Location: Boston Metrowest (via the Philly area)
4,453 posts, read 7,520,622 times
Reputation: 4334
Quote:
Originally Posted by stateofnature View Post
Bizarre to me that so many people in this thread seem to think that people who care about walkability and density are some fringe group that only exists on the Internet. Here in Washington DC the love for a non-car-oriented lifestyle is quite real. There is a MASSIVE rent premium for the apartments and houses that are in the dense urban neighborhoods with walking distance to tons of amenities and public transit. Off-street parking is practically non-existent or super-expensive in these areas so most people just go without a car because it's easier and you don't need one. People are willing to pay that much more for a more pedestrian, urban, non-car-oriented lifestyle. I don't have to cite anecdotal evidence based on the people I know on this (even though the vast majority of my friends hate driving) The evidence is right there in the housing prices.
Does this mean a MAJORITY of the people in Washington DC care so much about walkability? No. But it is a heck of a lot more than a couple basement dwellers posting on the Internet.
You might say this is just one city out of hundreds, but I know that several other large cities (NYC, San Francisco, Boston) are the same way where proximity to transit and density commands a huge premium.
It might still be a strict minority of the population that likes walkability, but it doesn't seem like such a fringe group to me if there are enough to have noticeable effects on housing prices in several of the largest cities in the country.
I think there are a couple of issues you're touching on here.
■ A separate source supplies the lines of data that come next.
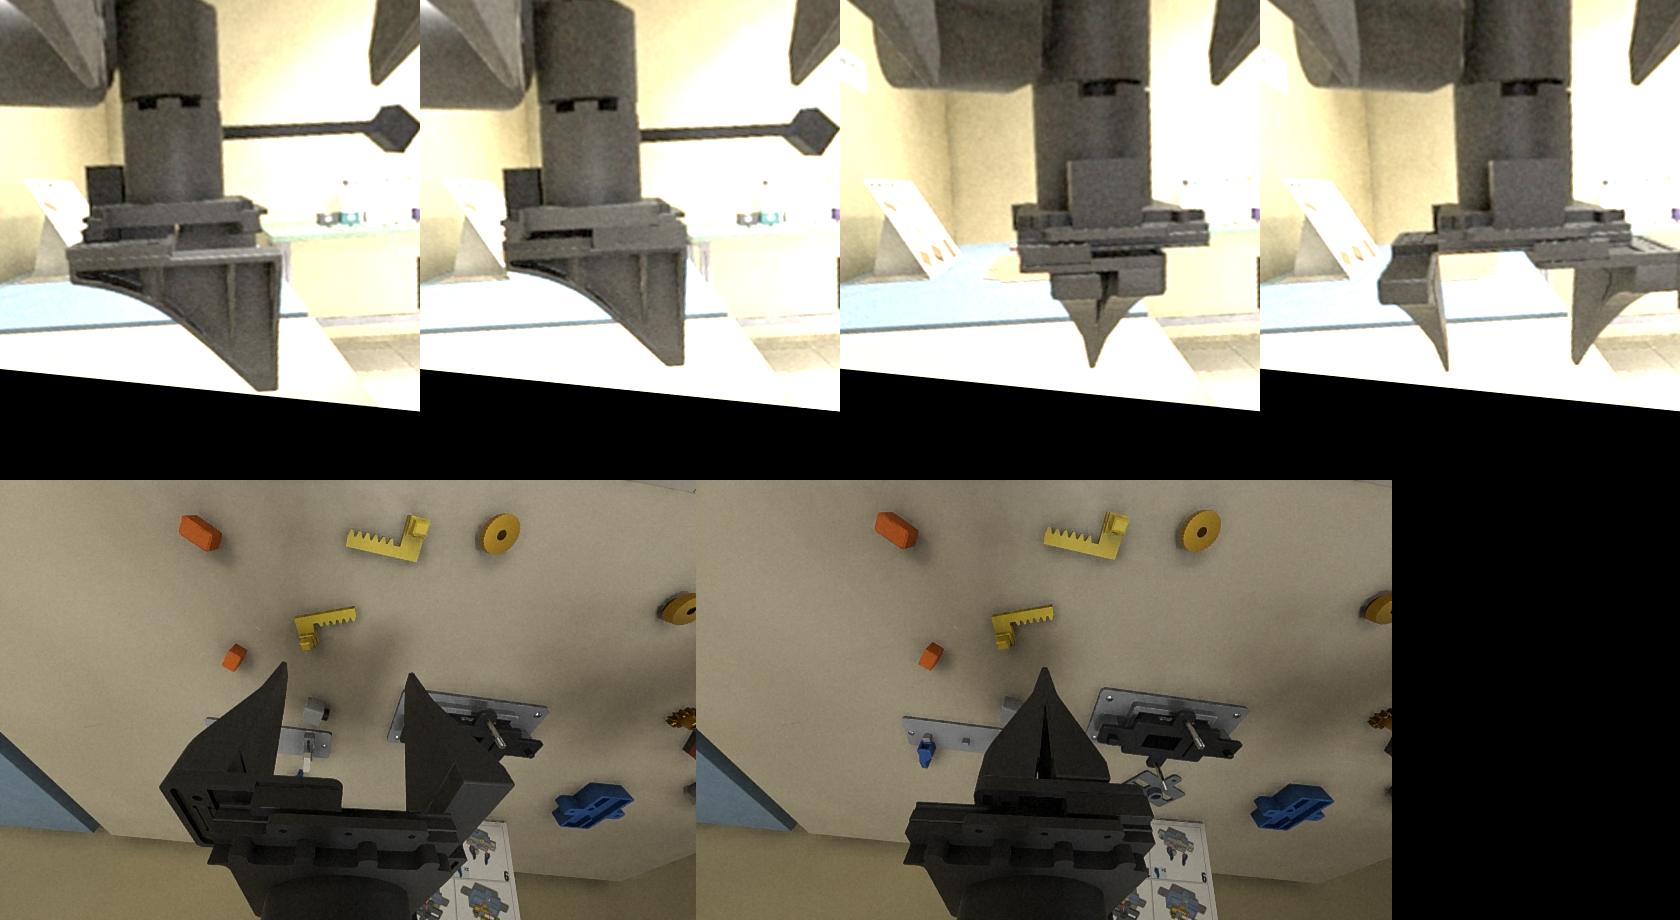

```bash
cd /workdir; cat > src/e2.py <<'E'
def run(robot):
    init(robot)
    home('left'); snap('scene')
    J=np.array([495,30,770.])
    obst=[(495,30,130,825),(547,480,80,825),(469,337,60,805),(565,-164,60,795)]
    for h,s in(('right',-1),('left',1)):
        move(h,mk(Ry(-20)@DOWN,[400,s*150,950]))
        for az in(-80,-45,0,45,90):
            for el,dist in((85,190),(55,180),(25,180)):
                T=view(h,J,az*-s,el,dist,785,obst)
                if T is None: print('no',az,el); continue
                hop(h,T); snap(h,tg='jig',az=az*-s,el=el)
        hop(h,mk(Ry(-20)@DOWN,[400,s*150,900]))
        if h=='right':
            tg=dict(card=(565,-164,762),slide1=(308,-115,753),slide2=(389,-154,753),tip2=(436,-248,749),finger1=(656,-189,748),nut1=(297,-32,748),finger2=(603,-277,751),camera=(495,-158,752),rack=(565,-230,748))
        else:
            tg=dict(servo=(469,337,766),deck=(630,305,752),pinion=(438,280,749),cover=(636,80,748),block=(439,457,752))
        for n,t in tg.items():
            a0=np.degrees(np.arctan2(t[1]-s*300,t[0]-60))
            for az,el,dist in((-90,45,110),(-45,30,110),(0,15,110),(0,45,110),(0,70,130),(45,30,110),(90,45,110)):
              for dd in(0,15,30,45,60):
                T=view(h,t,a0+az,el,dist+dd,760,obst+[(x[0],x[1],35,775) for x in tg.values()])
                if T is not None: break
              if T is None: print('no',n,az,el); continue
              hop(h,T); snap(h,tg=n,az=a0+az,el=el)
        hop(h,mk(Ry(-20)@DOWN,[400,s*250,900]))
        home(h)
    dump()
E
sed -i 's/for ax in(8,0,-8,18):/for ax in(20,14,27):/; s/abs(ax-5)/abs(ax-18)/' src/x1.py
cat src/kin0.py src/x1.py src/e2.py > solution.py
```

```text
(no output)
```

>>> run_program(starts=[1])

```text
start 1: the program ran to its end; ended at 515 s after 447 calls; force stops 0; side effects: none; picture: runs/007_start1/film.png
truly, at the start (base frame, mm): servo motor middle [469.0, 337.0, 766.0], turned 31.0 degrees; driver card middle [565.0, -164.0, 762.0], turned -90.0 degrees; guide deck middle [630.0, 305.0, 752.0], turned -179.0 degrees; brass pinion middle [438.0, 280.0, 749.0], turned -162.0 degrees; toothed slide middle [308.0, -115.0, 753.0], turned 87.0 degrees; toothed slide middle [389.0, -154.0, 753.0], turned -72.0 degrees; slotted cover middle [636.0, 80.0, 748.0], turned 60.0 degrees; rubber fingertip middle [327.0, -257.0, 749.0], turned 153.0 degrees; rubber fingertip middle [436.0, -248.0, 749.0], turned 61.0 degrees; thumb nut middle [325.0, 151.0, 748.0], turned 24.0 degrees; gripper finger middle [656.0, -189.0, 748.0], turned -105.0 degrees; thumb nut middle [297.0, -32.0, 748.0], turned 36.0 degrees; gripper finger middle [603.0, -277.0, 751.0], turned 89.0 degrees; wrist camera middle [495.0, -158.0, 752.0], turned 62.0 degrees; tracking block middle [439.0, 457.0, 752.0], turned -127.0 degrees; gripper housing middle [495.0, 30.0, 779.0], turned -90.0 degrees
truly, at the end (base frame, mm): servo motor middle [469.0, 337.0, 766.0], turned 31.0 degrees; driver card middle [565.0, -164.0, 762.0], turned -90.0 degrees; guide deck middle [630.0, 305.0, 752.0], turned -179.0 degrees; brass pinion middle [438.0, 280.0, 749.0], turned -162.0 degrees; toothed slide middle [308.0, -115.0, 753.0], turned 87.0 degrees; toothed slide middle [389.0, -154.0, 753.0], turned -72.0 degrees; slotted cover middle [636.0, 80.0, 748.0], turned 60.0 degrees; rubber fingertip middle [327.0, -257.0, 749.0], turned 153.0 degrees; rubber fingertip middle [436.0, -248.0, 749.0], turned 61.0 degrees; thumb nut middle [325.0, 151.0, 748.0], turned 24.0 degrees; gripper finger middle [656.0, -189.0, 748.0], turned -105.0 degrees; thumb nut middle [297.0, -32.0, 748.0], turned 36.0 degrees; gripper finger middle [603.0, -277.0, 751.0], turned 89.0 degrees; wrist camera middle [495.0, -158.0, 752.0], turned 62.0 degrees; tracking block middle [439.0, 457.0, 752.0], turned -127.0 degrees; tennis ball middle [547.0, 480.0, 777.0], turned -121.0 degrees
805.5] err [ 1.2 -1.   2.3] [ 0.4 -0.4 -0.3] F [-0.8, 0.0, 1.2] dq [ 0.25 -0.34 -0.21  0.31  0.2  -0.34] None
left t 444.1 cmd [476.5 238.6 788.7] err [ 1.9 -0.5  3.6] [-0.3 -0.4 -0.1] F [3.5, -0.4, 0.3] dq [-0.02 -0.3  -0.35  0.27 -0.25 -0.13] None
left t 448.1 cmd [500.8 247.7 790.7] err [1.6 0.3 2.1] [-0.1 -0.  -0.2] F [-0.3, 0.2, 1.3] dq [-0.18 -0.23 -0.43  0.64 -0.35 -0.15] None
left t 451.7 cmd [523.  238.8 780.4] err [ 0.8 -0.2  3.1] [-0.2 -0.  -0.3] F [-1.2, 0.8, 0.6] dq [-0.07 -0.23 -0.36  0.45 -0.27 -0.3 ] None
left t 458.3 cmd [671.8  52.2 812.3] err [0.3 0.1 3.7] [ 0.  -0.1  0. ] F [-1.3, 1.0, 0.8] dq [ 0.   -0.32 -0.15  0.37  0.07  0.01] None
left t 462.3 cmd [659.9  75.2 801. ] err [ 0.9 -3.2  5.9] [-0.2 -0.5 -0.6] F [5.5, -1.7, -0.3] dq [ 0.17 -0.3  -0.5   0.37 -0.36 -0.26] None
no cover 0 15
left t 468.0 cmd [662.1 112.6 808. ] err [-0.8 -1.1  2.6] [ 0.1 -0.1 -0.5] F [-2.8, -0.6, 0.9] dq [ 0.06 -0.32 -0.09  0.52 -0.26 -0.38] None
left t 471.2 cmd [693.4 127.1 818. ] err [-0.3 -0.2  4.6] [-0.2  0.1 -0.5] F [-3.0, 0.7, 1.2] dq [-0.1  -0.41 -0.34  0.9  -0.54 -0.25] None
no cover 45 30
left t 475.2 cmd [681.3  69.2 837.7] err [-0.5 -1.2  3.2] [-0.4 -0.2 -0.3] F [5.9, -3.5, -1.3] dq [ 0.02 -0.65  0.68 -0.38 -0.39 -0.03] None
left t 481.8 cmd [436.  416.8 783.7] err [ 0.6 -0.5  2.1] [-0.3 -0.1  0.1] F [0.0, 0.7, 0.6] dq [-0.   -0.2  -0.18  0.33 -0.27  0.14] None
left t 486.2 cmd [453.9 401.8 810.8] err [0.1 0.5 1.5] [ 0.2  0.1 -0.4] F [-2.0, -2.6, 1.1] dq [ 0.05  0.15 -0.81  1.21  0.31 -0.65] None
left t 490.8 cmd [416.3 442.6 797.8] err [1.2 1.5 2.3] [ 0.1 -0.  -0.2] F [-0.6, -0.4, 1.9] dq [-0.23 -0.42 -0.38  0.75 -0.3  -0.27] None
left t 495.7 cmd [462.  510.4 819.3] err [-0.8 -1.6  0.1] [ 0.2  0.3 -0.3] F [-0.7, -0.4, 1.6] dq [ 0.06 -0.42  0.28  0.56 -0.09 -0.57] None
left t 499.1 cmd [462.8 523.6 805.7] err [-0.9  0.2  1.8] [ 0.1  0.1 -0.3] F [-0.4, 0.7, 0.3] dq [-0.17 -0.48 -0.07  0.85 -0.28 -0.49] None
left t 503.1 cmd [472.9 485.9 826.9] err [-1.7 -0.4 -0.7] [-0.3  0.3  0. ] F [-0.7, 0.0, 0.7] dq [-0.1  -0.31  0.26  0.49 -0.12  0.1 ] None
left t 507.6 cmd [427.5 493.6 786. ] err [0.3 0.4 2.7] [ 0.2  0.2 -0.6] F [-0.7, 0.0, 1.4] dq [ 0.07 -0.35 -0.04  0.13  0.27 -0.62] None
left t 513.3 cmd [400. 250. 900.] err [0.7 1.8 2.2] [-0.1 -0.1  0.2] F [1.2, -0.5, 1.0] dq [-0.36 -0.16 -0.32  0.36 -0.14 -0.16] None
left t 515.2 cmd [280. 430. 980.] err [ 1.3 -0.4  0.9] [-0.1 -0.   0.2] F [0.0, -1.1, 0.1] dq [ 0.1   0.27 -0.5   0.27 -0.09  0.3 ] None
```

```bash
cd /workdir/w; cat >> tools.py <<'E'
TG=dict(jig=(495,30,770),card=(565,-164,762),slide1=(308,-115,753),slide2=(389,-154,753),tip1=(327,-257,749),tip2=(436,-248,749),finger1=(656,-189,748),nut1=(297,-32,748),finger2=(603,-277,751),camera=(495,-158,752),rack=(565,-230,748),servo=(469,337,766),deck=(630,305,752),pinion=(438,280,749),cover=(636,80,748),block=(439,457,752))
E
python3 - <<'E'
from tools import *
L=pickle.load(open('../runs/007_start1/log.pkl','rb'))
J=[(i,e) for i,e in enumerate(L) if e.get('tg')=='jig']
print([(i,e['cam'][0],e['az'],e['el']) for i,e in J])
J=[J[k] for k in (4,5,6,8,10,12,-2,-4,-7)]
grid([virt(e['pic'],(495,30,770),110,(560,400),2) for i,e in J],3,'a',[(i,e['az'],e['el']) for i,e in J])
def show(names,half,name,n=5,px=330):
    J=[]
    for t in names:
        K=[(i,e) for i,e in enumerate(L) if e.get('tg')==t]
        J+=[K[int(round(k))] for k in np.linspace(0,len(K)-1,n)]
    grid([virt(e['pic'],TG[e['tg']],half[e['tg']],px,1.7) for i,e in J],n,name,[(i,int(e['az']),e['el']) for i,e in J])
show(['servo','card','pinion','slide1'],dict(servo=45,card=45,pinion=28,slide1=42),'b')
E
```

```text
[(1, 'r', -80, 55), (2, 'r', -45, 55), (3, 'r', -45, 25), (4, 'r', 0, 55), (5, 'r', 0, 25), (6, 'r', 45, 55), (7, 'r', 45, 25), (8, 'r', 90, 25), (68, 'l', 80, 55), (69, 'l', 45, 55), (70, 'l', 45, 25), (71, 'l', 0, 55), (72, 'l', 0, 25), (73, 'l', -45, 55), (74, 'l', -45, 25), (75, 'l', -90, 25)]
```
I do agree, as Millenial (and one that also lives in the DC area) there is at somewhat of a shift in mentality towards preferring less car-oriented environments. However, 1) the degree of this shift is debatable, and 2) people who are in highly-walkable cities are a self-selected population; they're more likely to be there because they care about such things. And so this pretty much creates a demographic skew of people who strongly prefer these living environments already.

No, it's not a fringe group -- and the fact that many cities/towns across the US are trying to foster more mixed-use/transit-oriented/walkable development is a testament to the increasing popularity of better urban planning. But, even so, I do think the vast majority of Americans--young and old--are still okay with relying on their car most of the time. It's just very ingrained cultural mindset that will not change overnight. I also think this will continue to evolve over time, but the notion that this has changed drastically over the course of a decade or so I think is just a bit of wishful thinking among the urban planning community (and often exaggerated in the media). Even in most cities that are considered pretty walkable, you'll find development with 1:1 parking ratios, so it's not even like cities like DC, SF and Boston are walkable utopias.

I will also add that the areas/cities in which there is the biggest shift towards prefering walkability are those with the most traffic congestion. Many people are now realizing that traffic and increasing commute times are now having a serious impact on their quality-of-life, but again, the shift is still gradual and it certainly will not occur at the same rate everywhere (basically, if your commute isn't that long and parking isn't a hassle anywhere, you have less of a reason to care about walking places and less of an impetus to want to live somewhere that is more walkable).

That being said, I think few Americans will ever feel comfortable with giving up cars completely, as it's hard to argue against the convenience that private vehicles provide in certain instances.

Last edited by Duderino; 04-12-2015 at 11:52 AM..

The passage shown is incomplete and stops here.